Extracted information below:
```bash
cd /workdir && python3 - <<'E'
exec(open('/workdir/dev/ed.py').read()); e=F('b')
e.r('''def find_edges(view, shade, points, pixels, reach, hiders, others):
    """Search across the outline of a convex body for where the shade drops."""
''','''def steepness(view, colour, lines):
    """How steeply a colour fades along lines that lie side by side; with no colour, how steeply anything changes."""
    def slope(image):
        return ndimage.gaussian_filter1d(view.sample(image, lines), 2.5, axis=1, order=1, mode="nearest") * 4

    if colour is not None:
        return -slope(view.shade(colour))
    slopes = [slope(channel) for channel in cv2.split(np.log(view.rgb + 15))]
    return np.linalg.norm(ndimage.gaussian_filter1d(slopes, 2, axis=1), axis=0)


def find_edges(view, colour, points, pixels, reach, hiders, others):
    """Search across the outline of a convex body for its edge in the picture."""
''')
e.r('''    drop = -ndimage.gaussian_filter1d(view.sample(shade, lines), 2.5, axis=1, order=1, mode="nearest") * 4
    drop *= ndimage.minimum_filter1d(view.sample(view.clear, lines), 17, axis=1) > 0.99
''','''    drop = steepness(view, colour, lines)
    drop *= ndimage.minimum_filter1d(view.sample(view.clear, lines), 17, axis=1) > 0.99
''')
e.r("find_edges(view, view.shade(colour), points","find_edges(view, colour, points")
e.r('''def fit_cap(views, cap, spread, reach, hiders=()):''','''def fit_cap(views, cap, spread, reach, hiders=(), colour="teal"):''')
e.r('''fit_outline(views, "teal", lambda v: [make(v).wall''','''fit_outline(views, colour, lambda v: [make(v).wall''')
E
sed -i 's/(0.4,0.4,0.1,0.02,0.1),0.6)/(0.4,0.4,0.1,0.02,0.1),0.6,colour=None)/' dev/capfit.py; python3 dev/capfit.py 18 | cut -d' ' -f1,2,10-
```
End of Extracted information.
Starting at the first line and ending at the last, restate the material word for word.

```bash
cd /workdir && python3 - <<'E'
exec(open('/workdir/dev/ed.py').read()); e=F('b')
e.r('''def find_edges(view, shade, points, pixels, reach, hiders, others):
    """Search across the outline of a convex body for where the shade drops."""
''','''def steepness(view, colour, lines):
    """How steeply a colour fades along lines that lie side by side; with no colour, how steeply anything changes."""
    def slope(image):
        return ndimage.gaussian_filter1d(view.sample(image, lines), 2.5, axis=1, order=1, mode="nearest") * 4

    if colour is not None:
        return -slope(view.shade(colour))
    slopes = [slope(channel) for channel in cv2.split(np.log(view.rgb + 15))]
    return np.linalg.norm(ndimage.gaussian_filter1d(slopes, 2, axis=1), axis=0)


def find_edges(view, colour, points, pixels, reach, hiders, others):
    """Search across the outline of a convex body for its edge in the picture."""
''')
e.r('''    drop = -ndimage.gaussian_filter1d(view.sample(shade, lines), 2.5, axis=1, order=1, mode="nearest") * 4
    drop *= ndimage.minimum_filter1d(view.sample(view.clear, lines), 17, axis=1) > 0.99
''','''    drop = steepness(view, colour, lines)
    drop *= ndimage.minimum_filter1d(view.sample(view.clear, lines), 17, axis=1) > 0.99
''')
e.r("find_edges(view, view.shade(colour), points","find_edges(view, colour, points")
e.r('''def fit_cap(views, cap, spread, reach, hiders=()):''','''def fit_cap(views, cap, spread, reach, hiders=(), colour="teal"):''')
e.r('''fit_outline(views, "teal", lambda v: [make(v).wall''','''fit_outline(views, colour, lambda v: [make(v).wall''')
E
sed -i 's/(0.4,0.4,0.1,0.02,0.1),0.6)/(0.4,0.4,0.1,0.02,0.1),0.6,colour=None)/' dev/capfit.py; python3 dev/capfit.py 18 | cut -d' ' -f1,2,10-
```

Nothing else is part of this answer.